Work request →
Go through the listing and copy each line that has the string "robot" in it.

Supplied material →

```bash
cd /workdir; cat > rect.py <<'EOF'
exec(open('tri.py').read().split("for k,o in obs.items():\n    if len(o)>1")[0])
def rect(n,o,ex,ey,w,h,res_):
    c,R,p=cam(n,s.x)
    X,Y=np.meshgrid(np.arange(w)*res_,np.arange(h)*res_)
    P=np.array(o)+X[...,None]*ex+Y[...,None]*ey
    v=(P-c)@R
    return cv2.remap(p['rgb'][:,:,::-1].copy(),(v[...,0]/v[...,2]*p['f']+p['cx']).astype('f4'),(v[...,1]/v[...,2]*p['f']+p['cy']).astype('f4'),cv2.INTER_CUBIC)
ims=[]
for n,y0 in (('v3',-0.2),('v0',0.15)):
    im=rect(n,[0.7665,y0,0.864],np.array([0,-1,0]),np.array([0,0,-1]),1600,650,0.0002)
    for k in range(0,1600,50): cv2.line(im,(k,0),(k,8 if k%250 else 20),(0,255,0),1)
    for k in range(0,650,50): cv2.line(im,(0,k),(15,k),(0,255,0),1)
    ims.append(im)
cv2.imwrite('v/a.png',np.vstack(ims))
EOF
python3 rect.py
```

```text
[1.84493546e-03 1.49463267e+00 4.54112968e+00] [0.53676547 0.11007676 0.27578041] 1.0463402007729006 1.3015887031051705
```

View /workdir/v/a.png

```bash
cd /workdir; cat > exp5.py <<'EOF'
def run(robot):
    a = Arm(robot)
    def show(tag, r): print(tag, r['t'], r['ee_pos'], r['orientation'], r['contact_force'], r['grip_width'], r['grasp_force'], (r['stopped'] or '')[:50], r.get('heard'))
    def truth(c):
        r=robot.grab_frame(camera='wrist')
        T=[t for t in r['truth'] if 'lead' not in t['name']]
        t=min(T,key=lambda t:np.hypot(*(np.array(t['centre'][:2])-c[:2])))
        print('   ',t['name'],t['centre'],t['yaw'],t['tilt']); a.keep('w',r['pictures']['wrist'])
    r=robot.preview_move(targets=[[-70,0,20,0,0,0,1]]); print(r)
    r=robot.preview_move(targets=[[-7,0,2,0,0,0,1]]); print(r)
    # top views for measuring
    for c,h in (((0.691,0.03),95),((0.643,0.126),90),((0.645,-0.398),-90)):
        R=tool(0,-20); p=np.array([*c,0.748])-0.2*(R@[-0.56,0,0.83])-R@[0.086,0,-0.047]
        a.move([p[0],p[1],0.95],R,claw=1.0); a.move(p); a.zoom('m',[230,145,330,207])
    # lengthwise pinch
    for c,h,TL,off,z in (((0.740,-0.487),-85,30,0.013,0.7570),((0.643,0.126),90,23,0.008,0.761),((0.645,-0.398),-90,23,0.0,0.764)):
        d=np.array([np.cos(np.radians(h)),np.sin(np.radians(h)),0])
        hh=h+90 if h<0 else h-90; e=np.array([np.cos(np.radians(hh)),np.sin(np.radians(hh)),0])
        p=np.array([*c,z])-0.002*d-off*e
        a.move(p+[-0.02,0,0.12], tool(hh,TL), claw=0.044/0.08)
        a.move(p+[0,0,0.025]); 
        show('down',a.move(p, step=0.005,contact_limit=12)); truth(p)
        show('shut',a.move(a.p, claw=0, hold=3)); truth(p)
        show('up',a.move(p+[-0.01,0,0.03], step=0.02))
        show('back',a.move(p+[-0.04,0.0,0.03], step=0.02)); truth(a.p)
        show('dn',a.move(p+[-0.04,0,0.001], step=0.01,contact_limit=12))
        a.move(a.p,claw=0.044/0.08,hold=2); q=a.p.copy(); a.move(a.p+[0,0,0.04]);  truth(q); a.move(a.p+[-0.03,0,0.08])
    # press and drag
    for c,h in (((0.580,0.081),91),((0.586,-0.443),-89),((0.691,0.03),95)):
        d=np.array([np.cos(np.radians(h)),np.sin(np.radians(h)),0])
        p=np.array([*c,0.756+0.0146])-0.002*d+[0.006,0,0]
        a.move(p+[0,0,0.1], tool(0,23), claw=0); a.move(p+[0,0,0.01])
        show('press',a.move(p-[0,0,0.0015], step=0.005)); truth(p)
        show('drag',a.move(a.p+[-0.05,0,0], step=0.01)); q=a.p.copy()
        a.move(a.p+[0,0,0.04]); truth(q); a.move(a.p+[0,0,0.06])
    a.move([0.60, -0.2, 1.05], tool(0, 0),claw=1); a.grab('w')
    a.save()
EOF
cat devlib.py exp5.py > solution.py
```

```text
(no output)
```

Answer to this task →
def run(robot):
    a = Arm(robot)
        r=robot.grab_frame(camera='wrist')
    r=robot.preview_move(targets=[[-70,0,20,0,0,0,1]]); print(r)
    r=robot.preview_move(targets=[[-7,0,2,0,0,0,1]]); print(r)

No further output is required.